Capturing content that I find inspiring has always been easy for me.  I have notes on my phone, screenshots saved to my camera roll, typed notes sprawled out over four apps, voice notes, handwritten notes over three journals, Pins, liked videos and finally, and most uselessly, emails to myself. Any of this sound familiar?

Like a lot of us, I consume a great deal of content. Capturing the insights for use later definitely requires a system or else you'll end up like I was; saving information, but not actually using it and losing my ideas to multiple apps and notebooks.

My solution to this nonsense is what I like to call my 'It's a Keeper: Catalog of Inspiration'

This idea of capturing content in a useful way was inspired by quite a few sources. For instance, David Allen's quote  "The brain is for having ideas, not for storing them" (Allen's book, Getting Things Done, is a wonderful productivity resource); by Austin Kleon's book Steal like an Artist and finally; by Ali Abdaal's "Resonance Calendar".

My effective way of cataloging inspiration from across the Web goes something like this...

Commit to using one database to consolidate your idea capture.
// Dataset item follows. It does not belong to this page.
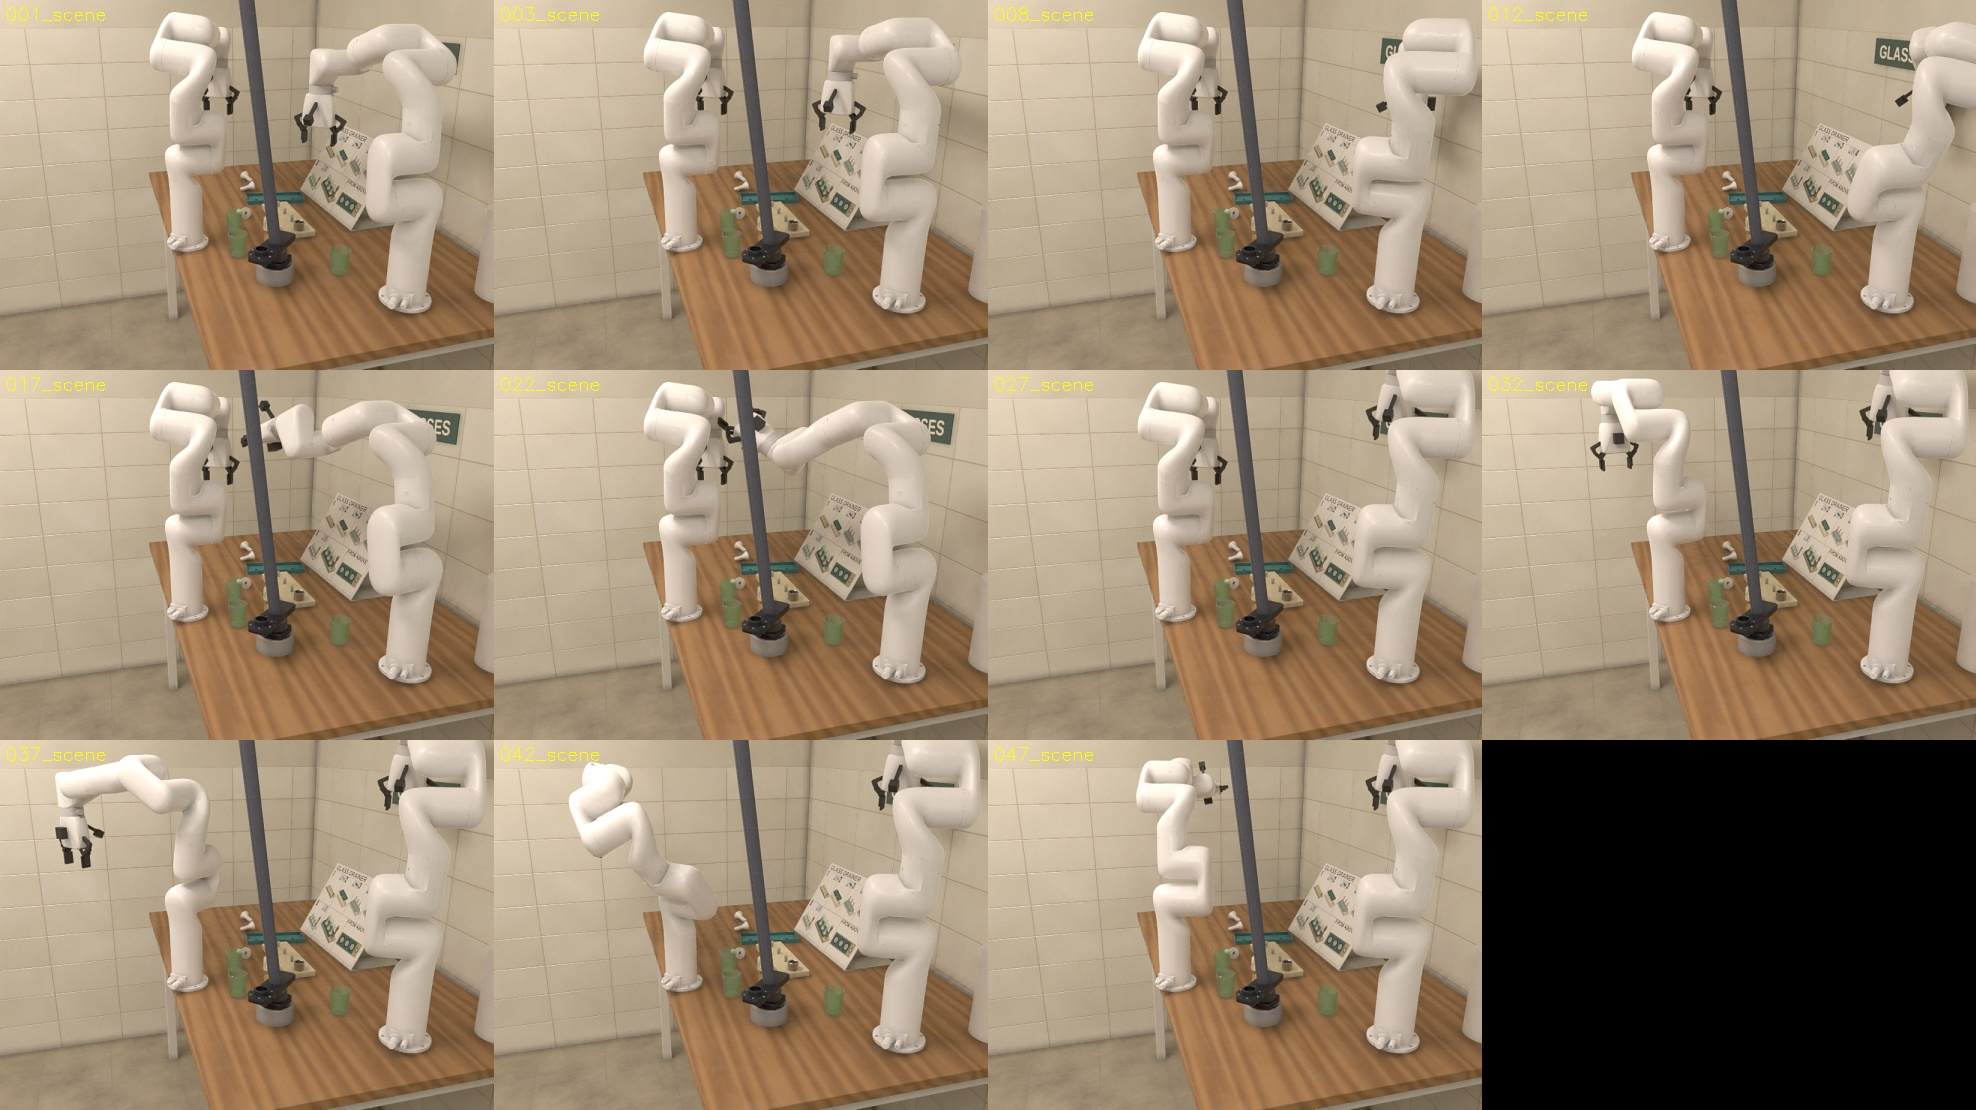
Any software that has the following features will do:

  1. Allows you to input information with ease;
  2. Has a tagging function to allow you to categorize content and filter according to these categories;
  3. Can connect one bit of information to another.

I use Notion. It's a powerful database tool that, along with the features listed, has a delight factor; you can make things look quite pretty.  I capture the information with Notion's mobile app which makes capturing content as easy as sharing a photo.  I also use a browser extension to capture information from my desktop. Upon capturing the information, I use the app or browser extension to tag it . This makes filtering later on a breeze.  This process is almost too easy.  I've often surprised myself with how many 'It's a Keeper' captures I might make in a day.  This is why the next step is necessary.

Review the content that you have captured at least once a week.

This is the powerful bit.  You now have a resource that you can mine whenever you have a project or need to come up with ideas. You don't have to start from nothing. You can start with an abundance of inspiration that you've curated yourself that subsequently reflects what resonates with you.

Say a friend asks me to help build them a website.  I simply sort my Catalog of Inspiration by the tag 'web design' and I'm presented with useful tips and tricks and a ton of inspiration straight away.

Say I'm having a bad day and could use some motivational quotes.  I follow the same process and I'm presented with a entire set of pick me ups, curated by me, just when I need it.

Or say I'm wanting something to listen to while I fold clothes or wash the dishes, I forego scrolling through recommendations generated by an algorithm (such a time sink!). Instead I consult my Catalog of Inspiration to offer useful content that I saved previously but didn't have time to listen to at the moment.

Once you have this Catalog of Inspiration, it's quite fun to scroll through your captures and see what struck a chord with you at various times in your life.  It's easy to pick out trends (I went through a fiction fantasy book phase just recently). Just a quick scroll keeps things top of mind.  You'll be amazed at how easy it is to get into a creative flow when inspiring content is top of mind.

You can also creatively connect together information to come up with your own unique insights borrowed from what others have done before you. Or you can repackage or distill information created by others into a form that makes sense for your needs.

Feel free during this step to purge the information that no longer strikes a chord or captures that you cannot recall why you made them. Having this fully tagged database and pulling up information when you need it means that you can free up your mind for other things. You've captured the information and know where to go when you need it.  It's a great feeling.  Well mostly great, if after a while you start to feel as I did, the next step will get you back on track.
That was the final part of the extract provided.